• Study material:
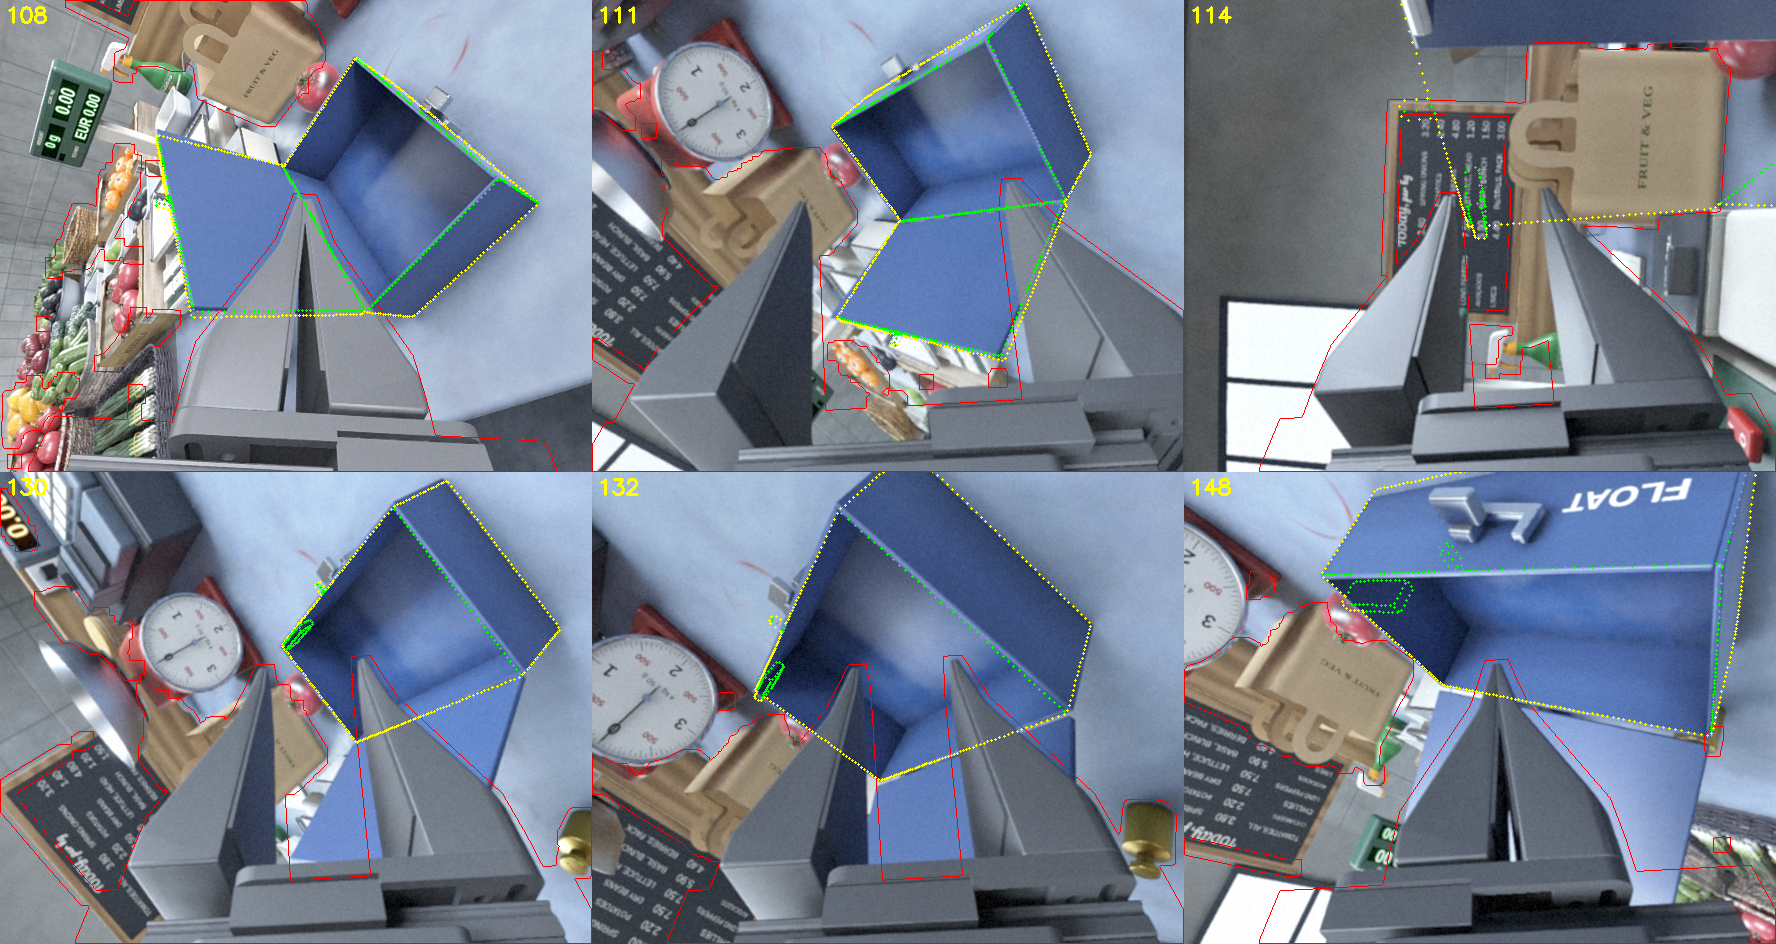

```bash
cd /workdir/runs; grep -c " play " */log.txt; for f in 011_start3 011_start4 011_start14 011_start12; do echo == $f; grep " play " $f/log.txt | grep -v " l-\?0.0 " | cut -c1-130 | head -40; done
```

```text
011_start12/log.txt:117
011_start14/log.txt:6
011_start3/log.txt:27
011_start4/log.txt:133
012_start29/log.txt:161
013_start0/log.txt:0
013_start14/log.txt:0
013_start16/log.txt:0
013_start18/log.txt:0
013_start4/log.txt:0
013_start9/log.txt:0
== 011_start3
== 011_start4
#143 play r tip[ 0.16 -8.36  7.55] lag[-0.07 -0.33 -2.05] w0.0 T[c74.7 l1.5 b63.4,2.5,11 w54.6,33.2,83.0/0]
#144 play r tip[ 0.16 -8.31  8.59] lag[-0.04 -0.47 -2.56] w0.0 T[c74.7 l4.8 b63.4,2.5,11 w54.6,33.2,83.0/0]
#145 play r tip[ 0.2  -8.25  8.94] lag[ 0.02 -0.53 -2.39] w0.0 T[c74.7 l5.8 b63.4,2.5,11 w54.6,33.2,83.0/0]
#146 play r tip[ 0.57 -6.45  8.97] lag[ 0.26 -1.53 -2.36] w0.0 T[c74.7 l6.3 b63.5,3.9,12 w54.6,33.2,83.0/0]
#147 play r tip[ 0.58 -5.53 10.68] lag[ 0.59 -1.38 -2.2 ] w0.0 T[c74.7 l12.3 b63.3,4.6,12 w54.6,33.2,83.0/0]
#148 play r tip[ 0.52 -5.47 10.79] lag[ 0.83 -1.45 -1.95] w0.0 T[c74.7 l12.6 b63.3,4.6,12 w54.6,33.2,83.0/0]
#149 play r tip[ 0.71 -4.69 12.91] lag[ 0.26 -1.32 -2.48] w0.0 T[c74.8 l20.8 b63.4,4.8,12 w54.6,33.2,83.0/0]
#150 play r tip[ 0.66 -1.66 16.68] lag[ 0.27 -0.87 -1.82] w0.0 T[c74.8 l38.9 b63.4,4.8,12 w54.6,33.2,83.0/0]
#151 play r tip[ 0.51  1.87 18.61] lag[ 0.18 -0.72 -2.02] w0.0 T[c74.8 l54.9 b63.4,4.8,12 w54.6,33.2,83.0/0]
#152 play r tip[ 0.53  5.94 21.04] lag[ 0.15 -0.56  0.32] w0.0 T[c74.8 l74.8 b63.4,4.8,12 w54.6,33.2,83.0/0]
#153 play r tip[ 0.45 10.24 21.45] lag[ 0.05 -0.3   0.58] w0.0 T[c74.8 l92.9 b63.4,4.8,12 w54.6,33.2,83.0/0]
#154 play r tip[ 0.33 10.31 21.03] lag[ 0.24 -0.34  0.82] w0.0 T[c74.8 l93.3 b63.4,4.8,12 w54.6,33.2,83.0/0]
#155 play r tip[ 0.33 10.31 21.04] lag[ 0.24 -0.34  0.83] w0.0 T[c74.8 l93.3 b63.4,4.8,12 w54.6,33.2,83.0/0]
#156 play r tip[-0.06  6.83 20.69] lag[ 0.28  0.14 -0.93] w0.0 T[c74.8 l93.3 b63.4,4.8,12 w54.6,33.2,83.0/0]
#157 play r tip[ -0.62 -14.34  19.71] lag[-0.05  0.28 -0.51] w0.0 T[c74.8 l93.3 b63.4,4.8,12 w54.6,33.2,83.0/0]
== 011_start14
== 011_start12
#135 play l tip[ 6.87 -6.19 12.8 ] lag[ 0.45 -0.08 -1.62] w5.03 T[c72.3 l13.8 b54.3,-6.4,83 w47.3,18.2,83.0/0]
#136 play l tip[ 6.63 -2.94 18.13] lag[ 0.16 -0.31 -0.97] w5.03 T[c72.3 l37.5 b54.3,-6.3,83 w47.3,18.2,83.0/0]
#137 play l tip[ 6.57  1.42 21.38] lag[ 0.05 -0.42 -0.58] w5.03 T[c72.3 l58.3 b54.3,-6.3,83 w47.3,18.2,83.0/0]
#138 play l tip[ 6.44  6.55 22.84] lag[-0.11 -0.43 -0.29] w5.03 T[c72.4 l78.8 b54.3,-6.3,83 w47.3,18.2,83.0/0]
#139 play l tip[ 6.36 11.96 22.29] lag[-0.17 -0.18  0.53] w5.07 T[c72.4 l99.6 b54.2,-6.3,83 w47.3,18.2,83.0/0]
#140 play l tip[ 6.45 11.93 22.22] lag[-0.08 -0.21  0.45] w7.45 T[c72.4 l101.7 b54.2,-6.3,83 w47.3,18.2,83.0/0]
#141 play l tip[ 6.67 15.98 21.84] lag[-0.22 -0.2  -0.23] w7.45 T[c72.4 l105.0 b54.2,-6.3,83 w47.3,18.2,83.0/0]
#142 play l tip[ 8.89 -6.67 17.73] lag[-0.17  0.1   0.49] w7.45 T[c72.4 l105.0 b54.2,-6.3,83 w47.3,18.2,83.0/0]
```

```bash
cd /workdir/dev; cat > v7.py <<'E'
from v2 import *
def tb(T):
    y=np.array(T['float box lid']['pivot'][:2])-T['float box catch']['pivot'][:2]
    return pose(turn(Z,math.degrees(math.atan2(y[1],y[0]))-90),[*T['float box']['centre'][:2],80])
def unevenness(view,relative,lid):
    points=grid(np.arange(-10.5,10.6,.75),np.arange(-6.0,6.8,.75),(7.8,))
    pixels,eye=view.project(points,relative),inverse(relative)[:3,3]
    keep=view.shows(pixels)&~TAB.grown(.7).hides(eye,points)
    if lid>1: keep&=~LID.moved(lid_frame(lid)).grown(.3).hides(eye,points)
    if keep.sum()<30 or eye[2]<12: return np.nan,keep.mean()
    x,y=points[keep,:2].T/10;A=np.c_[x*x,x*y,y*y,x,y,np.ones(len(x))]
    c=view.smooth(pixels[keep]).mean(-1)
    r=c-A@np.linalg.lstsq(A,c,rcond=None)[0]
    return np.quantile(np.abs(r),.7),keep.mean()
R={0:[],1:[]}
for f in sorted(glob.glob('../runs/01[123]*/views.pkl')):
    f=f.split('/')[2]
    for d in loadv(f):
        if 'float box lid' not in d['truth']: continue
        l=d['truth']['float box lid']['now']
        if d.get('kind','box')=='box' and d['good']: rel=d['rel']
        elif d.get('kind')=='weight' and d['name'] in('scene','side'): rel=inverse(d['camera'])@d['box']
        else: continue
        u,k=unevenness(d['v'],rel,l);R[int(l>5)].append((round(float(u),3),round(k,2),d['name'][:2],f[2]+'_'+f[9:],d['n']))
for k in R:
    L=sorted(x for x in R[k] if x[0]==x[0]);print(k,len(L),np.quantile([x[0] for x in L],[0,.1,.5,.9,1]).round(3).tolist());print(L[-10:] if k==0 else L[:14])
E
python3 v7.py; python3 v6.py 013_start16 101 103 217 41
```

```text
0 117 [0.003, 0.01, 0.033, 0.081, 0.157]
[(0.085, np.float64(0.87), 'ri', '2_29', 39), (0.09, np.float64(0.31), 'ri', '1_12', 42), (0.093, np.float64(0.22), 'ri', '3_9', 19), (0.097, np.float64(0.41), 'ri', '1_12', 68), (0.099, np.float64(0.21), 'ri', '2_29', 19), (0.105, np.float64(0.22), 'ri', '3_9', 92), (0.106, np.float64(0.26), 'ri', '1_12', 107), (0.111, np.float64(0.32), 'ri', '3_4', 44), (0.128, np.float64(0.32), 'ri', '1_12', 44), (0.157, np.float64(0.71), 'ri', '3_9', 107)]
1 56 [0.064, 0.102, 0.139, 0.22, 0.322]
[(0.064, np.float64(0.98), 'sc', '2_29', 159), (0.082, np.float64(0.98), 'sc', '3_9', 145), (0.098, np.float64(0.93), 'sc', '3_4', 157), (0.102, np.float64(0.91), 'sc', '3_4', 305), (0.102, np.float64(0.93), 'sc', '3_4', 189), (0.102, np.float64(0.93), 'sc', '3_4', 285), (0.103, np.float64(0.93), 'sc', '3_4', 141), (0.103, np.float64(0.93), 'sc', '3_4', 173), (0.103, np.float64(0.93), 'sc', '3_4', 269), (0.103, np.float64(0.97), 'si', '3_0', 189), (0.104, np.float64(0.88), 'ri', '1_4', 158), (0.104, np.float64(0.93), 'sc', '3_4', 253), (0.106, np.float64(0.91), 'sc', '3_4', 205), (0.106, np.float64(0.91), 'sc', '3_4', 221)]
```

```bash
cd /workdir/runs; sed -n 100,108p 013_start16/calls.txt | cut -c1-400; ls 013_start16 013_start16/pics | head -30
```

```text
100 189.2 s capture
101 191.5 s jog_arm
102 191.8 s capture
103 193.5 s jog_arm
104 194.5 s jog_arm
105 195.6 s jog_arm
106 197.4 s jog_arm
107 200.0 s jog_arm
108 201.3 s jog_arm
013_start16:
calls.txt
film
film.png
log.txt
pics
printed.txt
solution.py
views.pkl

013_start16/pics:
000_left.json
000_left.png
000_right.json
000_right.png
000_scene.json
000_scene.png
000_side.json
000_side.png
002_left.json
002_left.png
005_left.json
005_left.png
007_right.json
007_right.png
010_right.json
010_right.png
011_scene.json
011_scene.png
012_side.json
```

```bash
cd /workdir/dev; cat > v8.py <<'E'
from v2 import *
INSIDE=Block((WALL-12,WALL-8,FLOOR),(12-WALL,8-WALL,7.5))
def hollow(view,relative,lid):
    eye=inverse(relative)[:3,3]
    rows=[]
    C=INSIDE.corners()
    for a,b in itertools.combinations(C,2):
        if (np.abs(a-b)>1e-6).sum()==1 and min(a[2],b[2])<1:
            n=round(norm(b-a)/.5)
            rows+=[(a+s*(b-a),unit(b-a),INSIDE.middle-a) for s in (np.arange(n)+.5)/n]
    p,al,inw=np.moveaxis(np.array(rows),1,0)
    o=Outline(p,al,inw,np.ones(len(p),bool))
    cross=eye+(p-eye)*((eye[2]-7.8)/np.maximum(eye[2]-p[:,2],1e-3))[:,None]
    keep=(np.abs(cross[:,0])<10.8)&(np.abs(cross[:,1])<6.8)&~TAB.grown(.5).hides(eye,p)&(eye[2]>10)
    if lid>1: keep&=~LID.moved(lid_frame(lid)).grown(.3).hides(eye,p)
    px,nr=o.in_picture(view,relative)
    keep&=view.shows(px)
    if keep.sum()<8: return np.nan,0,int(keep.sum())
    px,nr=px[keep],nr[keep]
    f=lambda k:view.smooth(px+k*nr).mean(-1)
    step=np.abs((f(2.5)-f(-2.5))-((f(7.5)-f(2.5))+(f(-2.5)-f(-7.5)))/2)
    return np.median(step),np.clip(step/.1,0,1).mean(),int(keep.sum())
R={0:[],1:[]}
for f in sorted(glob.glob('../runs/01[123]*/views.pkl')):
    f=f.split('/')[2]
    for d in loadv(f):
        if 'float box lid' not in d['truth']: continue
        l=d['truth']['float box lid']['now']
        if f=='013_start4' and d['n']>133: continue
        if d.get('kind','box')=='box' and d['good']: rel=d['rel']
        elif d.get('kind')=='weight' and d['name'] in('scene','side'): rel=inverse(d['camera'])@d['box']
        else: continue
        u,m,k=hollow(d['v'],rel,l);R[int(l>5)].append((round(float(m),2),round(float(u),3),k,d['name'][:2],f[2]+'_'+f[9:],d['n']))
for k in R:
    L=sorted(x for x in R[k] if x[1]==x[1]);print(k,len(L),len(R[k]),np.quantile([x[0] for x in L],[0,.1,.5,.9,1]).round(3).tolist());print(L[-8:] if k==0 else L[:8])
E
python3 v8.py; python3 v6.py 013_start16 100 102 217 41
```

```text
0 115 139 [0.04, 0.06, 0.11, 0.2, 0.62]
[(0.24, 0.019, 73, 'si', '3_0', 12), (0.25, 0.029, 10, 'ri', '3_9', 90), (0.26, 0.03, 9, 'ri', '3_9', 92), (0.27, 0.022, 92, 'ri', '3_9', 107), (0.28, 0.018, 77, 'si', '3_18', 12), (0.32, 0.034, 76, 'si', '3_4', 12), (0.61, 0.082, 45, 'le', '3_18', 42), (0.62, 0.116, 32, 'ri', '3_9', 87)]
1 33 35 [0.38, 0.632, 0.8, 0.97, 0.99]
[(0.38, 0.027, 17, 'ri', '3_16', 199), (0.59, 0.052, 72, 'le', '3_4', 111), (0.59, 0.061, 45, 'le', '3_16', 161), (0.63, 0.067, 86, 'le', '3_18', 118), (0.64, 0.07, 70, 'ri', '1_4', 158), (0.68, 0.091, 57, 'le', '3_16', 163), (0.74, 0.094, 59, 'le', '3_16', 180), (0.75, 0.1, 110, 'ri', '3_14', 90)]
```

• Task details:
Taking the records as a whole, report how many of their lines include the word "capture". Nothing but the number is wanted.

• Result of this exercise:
2